Type 2 Diabetes (T2D) is a growing pandemic with severe consequences for the individual and society. Several treatment options, tablets, non-insulin injections and insulin exist, but still few people with T2D reach treatment targets. In the long run, poor treatment outcomes can lead to severe complications, e.g. amputations and blindness, and a significant socio-economic burden. To control blood glucose in late stage T2D, insulin often becomes necessary. With standard of care algorithms, initiation and personalization of insulin treatment, known as titration, is a lengthy process that may take months to years. Throughout the titration period, the patients are faced with the complexity of dose adjustments and the fear of insulin overdosing.

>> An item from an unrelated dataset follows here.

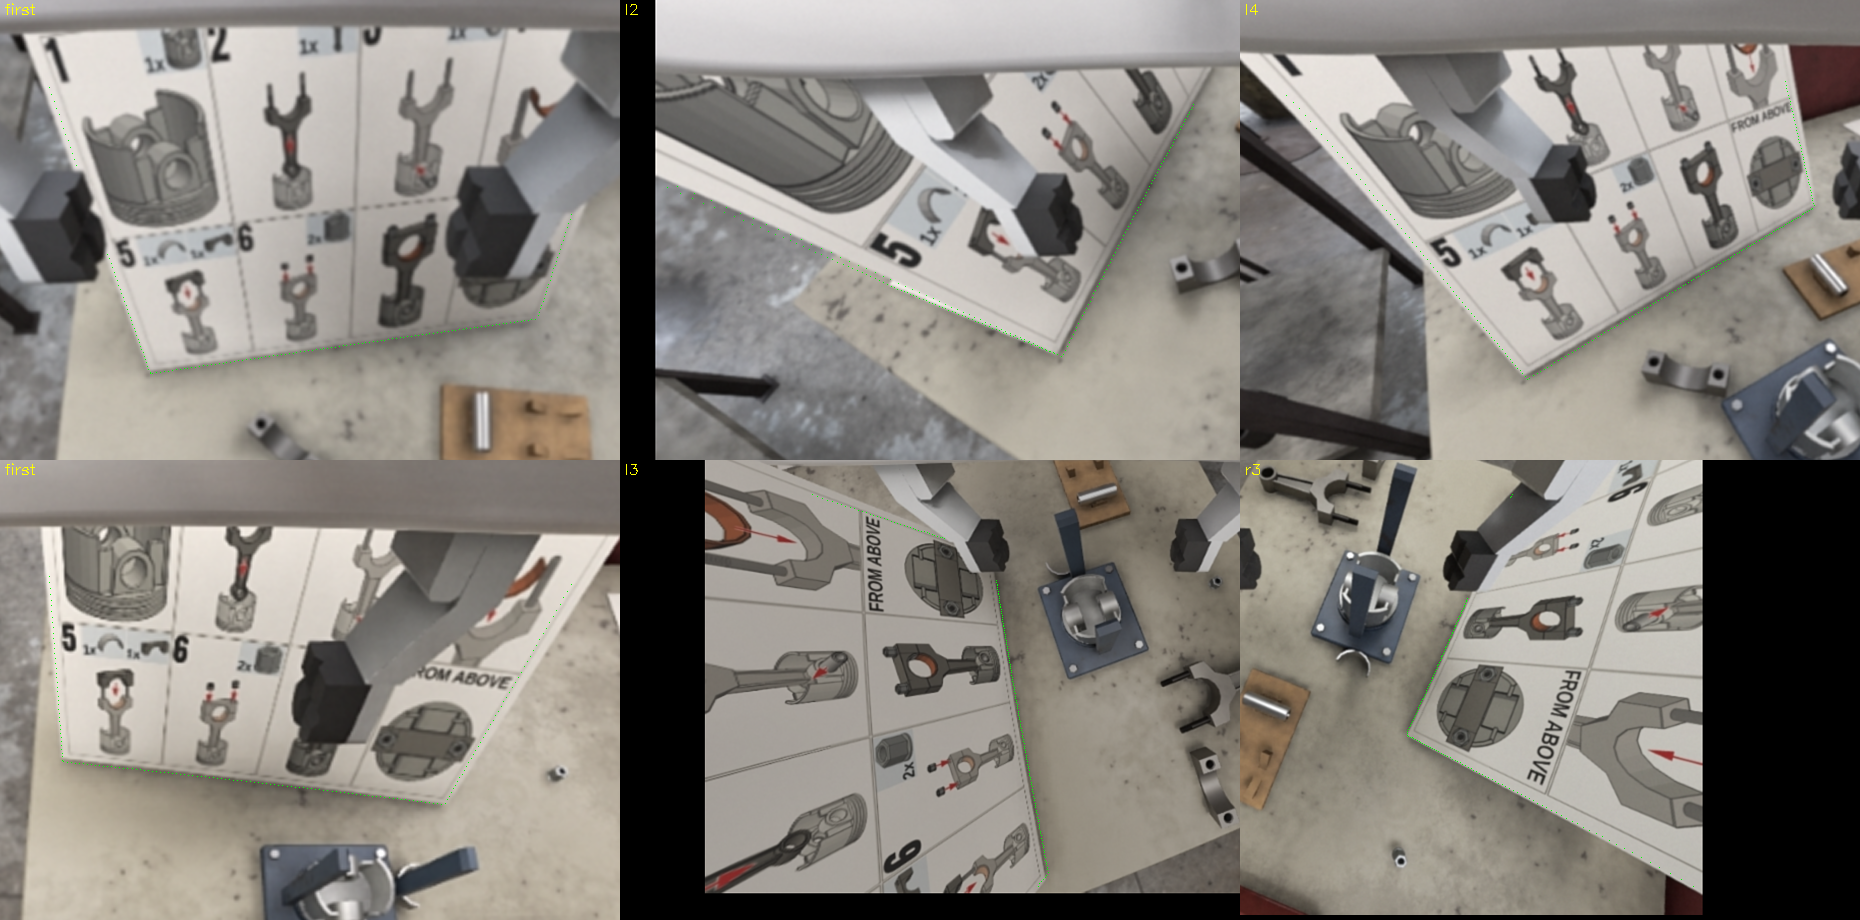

Finding and implementing new standards of automated care are key to improving treatment by reducing the burden on the patient and making every health care professional (HCP) a specialist in diabetes care.
Over the years, closed loop (CL) systems, also referred to as Artificial Pancreas systems, have developed from an academic interest to a viable treatment option, mainly for people with type 1 diabetes. State of the art CL systems use sensor measurements from a continuous glucose monitor (CGM) as input to an adaptive control algorithm to optimize insulin doses and administer the selected dose to the individual through a connected insulin pump. This setup mimics how a healthy body regulates glucose levels. As a result, CL systems can partially or completely automate insulin treatment. A few inpatient studies have proven fully automated CL systems feasible for people with T2D, but the price of a CL system may make long-term use of CL treatment inaccessible to a large proportion of T2D patients. This calls for alternative approaches to optimizing the individuals’ treatment regimen in an affordable setup, e.g. CGMs and injection pen-based treatment. We hypothesize that data from short-term usage of a CL system can be used to map a personalized, injection pen-based drug and dose scheme for people with T2D.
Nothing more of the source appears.